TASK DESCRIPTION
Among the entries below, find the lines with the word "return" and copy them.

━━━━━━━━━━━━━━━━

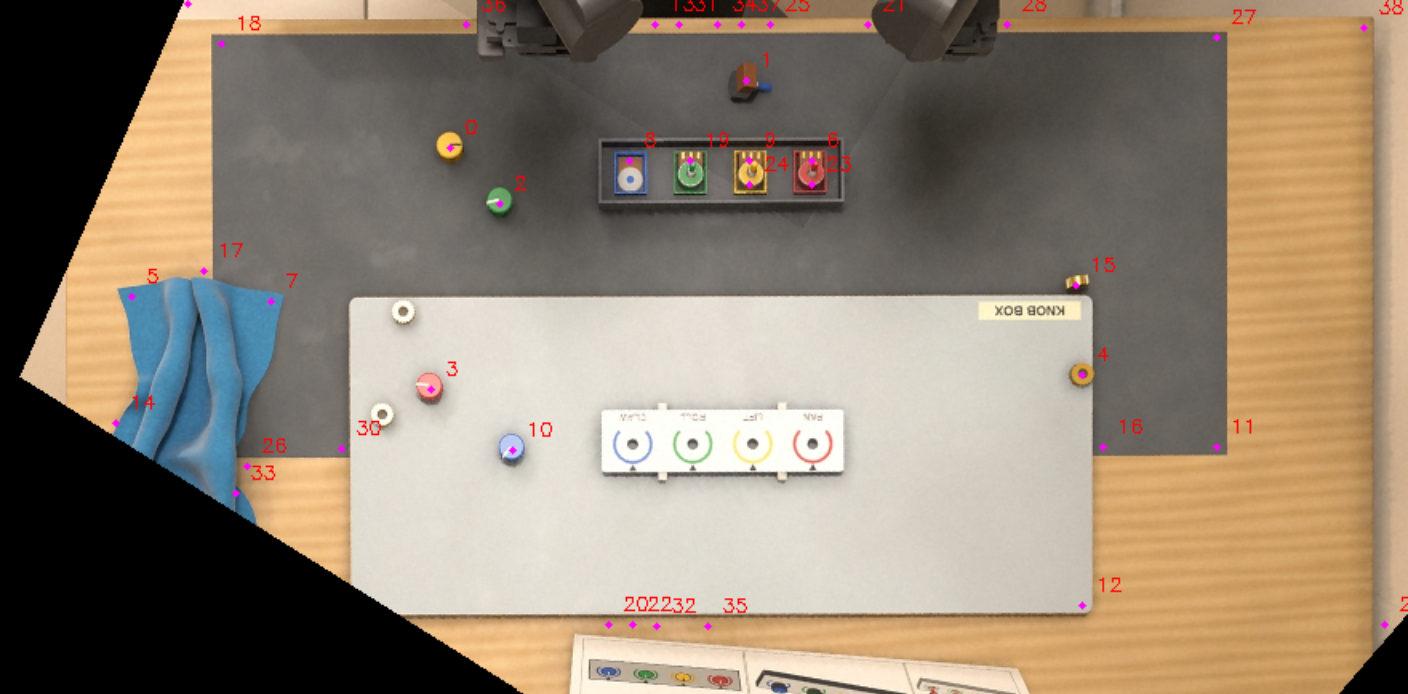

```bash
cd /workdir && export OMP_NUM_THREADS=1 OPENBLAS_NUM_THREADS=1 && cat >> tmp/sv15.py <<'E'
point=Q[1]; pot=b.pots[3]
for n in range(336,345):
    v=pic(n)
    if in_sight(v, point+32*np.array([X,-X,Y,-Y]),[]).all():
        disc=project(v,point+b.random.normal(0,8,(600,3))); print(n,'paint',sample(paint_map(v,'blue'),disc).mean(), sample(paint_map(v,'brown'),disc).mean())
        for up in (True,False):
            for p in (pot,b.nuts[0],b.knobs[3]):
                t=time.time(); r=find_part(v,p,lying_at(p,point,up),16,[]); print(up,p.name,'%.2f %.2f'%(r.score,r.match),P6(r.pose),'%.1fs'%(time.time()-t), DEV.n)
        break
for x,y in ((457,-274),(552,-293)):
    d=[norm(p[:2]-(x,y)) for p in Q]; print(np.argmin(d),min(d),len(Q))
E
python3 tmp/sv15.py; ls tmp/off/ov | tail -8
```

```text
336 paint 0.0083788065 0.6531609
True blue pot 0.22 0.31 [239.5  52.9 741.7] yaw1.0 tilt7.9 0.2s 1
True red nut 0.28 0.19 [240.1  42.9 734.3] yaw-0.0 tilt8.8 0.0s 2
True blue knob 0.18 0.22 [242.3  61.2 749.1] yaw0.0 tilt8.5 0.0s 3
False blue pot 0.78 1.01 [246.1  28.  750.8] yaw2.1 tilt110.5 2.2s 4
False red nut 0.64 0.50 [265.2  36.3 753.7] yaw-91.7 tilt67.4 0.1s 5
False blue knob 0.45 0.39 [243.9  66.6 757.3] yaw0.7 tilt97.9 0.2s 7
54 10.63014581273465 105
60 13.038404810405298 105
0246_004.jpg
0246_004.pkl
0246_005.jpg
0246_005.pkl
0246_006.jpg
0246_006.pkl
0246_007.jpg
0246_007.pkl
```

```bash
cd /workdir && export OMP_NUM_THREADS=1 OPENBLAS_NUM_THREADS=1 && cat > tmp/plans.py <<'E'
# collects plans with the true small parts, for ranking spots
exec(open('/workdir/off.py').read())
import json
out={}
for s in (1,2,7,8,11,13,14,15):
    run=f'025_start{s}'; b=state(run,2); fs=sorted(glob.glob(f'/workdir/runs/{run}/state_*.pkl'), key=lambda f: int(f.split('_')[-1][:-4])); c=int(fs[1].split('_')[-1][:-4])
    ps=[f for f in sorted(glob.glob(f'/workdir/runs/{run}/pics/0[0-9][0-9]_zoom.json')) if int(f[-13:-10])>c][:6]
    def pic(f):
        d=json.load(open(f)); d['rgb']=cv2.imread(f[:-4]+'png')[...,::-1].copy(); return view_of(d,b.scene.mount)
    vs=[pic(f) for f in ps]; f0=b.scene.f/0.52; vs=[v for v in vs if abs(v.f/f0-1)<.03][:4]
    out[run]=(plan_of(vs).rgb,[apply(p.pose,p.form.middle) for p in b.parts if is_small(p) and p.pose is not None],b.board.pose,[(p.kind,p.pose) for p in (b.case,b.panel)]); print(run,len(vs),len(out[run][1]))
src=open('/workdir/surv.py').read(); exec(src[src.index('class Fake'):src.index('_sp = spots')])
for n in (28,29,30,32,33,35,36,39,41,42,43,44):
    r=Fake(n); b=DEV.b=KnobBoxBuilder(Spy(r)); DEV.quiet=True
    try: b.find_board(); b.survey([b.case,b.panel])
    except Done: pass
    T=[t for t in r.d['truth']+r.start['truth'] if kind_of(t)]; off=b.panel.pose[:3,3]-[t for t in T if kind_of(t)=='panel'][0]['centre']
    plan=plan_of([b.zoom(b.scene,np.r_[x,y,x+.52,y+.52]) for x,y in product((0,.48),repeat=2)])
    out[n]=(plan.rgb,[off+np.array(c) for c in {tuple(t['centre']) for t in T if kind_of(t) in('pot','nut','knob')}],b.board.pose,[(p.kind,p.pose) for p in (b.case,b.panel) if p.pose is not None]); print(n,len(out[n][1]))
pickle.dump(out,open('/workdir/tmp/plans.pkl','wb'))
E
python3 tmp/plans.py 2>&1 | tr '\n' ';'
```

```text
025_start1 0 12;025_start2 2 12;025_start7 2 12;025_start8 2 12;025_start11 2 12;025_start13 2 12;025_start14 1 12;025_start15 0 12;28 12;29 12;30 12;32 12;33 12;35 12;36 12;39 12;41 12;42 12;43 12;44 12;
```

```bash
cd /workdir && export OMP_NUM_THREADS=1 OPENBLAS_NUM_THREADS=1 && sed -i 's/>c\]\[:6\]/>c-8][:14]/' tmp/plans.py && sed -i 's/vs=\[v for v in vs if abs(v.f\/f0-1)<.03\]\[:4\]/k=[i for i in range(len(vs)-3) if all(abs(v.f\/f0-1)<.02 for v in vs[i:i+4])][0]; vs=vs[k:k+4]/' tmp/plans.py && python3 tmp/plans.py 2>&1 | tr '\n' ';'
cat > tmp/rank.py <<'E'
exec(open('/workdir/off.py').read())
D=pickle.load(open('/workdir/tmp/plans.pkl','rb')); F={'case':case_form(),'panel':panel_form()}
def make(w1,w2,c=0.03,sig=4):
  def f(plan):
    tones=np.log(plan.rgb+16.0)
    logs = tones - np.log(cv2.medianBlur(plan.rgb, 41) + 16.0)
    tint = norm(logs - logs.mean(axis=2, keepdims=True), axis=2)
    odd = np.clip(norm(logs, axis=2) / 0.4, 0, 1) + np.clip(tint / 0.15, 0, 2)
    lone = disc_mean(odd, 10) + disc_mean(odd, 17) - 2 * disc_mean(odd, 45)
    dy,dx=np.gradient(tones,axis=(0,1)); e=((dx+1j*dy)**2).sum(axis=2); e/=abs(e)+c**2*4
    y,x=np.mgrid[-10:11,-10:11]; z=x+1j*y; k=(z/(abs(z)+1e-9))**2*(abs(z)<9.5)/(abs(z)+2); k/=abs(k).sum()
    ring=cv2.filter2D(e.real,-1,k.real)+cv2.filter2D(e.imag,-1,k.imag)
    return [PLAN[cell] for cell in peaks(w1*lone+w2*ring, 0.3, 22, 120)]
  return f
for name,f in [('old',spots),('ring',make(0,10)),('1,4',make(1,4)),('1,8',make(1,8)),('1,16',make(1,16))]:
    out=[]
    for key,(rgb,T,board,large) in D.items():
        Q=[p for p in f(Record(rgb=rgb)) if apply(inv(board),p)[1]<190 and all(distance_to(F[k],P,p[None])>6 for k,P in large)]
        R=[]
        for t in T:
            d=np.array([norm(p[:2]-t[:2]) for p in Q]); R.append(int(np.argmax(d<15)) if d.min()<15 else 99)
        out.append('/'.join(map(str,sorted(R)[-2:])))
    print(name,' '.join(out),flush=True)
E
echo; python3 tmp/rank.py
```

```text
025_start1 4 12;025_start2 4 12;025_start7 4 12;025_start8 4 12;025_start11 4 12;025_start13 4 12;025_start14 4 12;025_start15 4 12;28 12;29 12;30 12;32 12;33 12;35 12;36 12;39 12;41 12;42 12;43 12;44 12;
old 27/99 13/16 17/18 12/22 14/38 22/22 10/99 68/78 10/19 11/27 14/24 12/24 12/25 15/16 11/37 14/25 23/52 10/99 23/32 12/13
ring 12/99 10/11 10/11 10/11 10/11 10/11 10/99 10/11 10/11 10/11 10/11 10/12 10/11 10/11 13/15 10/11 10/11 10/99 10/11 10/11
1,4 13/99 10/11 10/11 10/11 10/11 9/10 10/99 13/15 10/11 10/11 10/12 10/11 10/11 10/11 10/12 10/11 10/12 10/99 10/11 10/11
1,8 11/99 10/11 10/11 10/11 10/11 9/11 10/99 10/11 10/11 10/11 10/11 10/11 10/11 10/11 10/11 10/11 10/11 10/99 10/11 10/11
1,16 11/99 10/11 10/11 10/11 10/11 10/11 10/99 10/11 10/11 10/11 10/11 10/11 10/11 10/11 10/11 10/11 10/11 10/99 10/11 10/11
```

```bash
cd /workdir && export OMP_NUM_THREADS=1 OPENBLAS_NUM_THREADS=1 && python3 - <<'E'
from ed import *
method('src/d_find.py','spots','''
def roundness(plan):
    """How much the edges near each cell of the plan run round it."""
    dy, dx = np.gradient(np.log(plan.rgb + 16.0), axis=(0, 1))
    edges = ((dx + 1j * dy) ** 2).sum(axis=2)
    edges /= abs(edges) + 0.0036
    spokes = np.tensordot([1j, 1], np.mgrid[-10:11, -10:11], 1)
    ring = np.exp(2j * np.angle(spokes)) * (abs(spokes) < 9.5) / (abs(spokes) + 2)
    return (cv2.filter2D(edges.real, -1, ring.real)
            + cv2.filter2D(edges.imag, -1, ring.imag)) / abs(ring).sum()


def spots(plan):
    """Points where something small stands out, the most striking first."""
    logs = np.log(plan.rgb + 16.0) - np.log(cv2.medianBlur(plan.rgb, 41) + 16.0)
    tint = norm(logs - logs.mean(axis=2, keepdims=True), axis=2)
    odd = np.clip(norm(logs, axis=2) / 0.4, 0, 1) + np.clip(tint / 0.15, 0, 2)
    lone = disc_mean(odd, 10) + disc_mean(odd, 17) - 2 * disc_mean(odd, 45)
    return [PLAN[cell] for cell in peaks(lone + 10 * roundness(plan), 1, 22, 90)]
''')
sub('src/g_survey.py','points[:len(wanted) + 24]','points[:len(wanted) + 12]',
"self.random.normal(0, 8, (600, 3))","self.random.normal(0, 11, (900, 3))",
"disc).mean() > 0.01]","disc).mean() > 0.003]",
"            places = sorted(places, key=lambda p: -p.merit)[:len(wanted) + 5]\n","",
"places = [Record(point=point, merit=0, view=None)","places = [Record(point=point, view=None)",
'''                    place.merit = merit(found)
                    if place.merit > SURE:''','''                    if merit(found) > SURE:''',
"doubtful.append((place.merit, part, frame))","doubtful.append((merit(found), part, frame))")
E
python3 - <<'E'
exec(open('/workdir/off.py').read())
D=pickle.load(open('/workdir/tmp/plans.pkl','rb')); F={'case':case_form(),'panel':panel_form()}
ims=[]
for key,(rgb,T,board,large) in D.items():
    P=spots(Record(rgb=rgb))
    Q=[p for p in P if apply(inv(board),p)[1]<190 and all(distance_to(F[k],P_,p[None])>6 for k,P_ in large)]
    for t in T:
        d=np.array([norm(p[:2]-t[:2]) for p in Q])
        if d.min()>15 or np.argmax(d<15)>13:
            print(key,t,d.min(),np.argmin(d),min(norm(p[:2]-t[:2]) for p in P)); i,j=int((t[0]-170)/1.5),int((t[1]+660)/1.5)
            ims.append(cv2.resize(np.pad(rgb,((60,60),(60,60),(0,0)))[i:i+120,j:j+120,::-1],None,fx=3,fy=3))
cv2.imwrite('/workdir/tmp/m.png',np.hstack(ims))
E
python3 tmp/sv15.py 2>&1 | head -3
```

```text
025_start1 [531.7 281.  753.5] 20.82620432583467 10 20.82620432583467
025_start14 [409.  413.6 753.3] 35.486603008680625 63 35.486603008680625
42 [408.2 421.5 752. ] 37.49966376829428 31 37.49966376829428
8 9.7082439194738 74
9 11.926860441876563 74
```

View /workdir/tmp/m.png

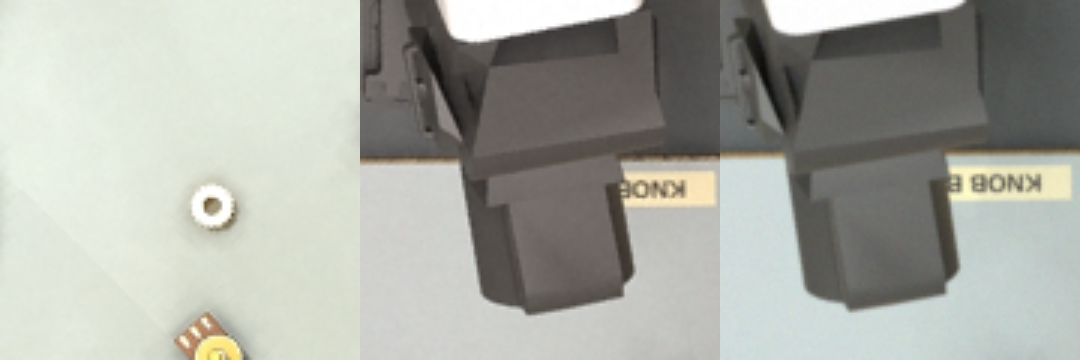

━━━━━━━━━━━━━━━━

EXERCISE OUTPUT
        d=json.load(open(f)); d['rgb']=cv2.imread(f[:-4]+'png')[...,::-1].copy(); return view_of(d,b.scene.mount)
    return [PLAN[cell] for cell in peaks(w1*lone+w2*ring, 0.3, 22, 120)]
  return f
    return (cv2.filter2D(edges.real, -1, ring.real)
    return [PLAN[cell] for cell in peaks(lone + 10 * roundness(plan), 1, 22, 90)]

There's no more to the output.